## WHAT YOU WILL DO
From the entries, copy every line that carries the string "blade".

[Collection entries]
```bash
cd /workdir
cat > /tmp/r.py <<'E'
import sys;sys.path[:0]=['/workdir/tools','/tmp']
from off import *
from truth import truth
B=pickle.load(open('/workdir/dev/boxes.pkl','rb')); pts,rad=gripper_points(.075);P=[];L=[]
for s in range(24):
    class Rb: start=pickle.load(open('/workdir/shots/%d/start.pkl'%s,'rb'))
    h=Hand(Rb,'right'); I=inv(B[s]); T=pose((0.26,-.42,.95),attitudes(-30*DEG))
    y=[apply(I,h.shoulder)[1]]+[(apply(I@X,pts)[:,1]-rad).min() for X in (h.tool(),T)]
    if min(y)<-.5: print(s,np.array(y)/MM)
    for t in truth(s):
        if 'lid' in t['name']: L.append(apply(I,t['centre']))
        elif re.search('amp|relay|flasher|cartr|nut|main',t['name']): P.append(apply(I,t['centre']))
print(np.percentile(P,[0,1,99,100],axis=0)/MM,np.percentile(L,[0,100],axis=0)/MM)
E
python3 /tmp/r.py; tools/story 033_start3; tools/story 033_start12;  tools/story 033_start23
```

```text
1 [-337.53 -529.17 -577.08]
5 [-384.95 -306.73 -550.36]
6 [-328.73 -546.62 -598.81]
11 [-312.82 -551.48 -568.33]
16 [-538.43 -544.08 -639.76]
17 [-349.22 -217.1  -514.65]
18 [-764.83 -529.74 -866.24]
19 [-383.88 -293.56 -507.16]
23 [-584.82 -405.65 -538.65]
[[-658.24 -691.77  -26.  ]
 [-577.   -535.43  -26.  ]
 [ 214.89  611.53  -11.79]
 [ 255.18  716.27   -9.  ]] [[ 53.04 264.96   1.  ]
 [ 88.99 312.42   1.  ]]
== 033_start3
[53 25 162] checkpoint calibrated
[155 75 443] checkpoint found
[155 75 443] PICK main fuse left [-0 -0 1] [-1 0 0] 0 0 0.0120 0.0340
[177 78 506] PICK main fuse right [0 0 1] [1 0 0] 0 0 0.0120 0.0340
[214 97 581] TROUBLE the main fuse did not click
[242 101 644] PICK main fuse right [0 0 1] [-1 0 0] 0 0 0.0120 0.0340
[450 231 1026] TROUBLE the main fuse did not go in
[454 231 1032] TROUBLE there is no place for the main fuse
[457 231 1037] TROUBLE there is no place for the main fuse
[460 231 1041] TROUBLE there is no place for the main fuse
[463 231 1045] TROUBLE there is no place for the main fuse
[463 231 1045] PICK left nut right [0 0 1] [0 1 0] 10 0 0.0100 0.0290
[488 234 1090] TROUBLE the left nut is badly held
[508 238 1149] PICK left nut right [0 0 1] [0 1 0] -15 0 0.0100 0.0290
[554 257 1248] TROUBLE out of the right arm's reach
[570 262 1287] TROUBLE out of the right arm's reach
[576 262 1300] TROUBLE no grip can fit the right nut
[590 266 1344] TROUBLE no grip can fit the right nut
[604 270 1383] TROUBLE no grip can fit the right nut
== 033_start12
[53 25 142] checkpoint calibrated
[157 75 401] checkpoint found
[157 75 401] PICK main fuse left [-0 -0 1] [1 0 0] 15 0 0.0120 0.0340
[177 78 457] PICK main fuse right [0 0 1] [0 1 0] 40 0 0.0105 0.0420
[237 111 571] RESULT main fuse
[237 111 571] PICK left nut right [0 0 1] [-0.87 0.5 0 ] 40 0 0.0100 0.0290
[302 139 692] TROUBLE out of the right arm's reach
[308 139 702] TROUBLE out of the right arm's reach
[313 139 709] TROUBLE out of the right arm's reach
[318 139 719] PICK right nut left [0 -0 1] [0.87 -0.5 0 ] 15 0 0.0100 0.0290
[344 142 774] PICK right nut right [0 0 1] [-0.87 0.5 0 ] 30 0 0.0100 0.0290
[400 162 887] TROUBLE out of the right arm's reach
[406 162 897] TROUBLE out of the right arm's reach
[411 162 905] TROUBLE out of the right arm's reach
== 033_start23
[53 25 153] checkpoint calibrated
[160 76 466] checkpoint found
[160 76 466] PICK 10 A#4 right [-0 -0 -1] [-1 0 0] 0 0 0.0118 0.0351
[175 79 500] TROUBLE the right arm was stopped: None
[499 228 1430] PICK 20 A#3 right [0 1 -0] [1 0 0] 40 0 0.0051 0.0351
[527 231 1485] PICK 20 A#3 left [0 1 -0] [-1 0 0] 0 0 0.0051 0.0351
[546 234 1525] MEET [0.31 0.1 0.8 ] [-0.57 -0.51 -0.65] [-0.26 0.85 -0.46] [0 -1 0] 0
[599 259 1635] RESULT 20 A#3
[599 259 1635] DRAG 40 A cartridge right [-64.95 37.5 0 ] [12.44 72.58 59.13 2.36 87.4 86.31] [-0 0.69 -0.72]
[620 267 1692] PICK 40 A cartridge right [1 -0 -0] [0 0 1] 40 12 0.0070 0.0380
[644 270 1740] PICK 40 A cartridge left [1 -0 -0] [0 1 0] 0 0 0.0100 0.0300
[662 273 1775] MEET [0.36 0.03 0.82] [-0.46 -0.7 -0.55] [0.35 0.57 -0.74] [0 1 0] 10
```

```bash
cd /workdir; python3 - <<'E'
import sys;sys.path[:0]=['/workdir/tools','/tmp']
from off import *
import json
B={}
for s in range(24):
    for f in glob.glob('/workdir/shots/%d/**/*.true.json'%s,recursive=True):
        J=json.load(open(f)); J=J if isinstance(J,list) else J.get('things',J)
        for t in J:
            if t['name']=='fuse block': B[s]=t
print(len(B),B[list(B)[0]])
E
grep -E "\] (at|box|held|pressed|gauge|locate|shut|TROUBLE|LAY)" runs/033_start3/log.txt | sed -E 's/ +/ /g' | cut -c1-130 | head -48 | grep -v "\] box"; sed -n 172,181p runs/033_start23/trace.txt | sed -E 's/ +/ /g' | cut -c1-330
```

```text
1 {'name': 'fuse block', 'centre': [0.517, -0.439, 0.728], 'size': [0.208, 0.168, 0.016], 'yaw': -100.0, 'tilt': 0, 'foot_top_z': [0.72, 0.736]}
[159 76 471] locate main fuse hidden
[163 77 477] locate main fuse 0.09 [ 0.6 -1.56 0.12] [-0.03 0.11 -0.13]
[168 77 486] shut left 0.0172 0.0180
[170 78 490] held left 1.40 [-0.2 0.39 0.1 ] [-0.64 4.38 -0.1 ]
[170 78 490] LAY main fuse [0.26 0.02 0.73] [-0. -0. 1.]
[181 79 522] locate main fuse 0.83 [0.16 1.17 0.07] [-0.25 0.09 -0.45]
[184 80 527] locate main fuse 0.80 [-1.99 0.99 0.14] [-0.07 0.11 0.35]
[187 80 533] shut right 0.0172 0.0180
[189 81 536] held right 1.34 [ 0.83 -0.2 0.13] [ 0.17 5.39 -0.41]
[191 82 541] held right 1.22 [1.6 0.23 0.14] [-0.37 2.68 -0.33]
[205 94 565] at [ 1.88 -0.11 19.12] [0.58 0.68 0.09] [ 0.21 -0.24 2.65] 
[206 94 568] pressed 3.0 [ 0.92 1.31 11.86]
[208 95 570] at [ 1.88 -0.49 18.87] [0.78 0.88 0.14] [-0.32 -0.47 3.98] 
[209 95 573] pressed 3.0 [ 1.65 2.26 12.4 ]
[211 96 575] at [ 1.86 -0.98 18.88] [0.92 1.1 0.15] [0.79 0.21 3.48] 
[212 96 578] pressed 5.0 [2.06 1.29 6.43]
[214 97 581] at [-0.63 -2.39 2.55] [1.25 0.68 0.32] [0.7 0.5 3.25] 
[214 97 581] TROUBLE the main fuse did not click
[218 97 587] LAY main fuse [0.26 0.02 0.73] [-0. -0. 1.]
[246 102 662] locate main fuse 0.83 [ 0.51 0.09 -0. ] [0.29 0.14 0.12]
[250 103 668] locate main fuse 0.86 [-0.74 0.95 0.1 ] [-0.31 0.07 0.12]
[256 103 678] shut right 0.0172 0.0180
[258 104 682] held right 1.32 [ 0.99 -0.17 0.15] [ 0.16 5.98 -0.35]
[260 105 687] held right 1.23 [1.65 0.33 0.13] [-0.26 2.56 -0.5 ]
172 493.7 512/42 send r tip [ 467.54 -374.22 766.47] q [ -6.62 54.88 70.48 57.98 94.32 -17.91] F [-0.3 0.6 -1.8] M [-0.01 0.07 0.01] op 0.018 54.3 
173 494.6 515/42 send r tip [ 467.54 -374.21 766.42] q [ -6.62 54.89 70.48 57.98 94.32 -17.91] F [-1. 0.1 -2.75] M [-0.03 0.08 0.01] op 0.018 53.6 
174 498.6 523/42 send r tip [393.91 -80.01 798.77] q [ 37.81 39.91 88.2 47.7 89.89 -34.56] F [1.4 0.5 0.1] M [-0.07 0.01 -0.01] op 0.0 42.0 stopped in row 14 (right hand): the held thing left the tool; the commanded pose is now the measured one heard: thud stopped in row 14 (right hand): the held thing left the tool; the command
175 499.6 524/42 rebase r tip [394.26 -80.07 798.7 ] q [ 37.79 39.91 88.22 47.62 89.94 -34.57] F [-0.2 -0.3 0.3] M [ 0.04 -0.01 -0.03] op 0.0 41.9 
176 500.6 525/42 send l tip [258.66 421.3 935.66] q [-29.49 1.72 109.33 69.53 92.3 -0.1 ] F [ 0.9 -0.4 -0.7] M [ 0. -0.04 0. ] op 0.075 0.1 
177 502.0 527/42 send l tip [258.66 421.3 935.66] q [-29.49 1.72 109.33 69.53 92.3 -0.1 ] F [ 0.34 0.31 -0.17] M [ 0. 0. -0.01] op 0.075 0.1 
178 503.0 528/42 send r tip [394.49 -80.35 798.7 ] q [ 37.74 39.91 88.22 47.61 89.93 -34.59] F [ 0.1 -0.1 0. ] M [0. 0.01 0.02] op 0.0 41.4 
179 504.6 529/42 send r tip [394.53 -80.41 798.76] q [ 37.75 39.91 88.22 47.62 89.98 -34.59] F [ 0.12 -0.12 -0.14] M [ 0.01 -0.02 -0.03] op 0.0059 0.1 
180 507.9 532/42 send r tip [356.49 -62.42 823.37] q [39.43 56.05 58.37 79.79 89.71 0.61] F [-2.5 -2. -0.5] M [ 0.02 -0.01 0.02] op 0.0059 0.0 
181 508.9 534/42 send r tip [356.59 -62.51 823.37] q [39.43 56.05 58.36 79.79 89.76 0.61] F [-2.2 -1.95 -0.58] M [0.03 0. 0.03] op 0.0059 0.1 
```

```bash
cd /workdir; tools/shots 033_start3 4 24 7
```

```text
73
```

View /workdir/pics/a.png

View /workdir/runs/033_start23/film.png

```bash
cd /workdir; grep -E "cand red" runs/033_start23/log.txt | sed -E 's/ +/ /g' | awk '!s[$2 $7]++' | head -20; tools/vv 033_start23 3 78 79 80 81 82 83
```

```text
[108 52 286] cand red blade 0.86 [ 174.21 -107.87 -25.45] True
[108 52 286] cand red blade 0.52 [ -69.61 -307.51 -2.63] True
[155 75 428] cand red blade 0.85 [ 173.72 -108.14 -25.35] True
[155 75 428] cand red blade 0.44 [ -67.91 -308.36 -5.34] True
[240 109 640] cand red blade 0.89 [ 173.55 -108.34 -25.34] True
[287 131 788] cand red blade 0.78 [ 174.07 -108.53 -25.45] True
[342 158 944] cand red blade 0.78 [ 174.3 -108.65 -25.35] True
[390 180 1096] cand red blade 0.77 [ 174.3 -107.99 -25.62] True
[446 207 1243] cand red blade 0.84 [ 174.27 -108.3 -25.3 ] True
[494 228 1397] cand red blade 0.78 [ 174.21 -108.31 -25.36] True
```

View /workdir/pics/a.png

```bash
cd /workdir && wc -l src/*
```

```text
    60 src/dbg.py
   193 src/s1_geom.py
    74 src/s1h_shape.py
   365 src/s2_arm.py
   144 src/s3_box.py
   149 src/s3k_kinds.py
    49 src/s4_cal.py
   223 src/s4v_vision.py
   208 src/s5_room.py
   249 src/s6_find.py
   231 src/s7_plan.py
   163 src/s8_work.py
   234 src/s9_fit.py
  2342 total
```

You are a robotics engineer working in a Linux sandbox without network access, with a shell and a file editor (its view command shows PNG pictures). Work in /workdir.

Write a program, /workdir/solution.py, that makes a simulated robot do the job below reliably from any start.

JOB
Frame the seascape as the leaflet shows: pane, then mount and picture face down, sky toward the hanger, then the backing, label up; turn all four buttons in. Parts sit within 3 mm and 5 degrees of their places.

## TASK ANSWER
[108 52 286] cand red blade 0.86 [ 174.21 -107.87 -25.45] True
[108 52 286] cand red blade 0.52 [ -69.61 -307.51 -2.63] True
[155 75 428] cand red blade 0.85 [ 173.72 -108.14 -25.35] True
[155 75 428] cand red blade 0.44 [ -67.91 -308.36 -5.34] True
[240 109 640] cand red blade 0.89 [ 173.55 -108.34 -25.34] True
[287 131 788] cand red blade 0.78 [ 174.07 -108.53 -25.45] True
[342 158 944] cand red blade 0.78 [ 174.3 -108.65 -25.35] True
[390 180 1096] cand red blade 0.77 [ 174.3 -107.99 -25.62] True
[446 207 1243] cand red blade 0.84 [ 174.27 -108.3 -25.3 ] True
[494 228 1397] cand red blade 0.78 [ 174.21 -108.31 -25.36] True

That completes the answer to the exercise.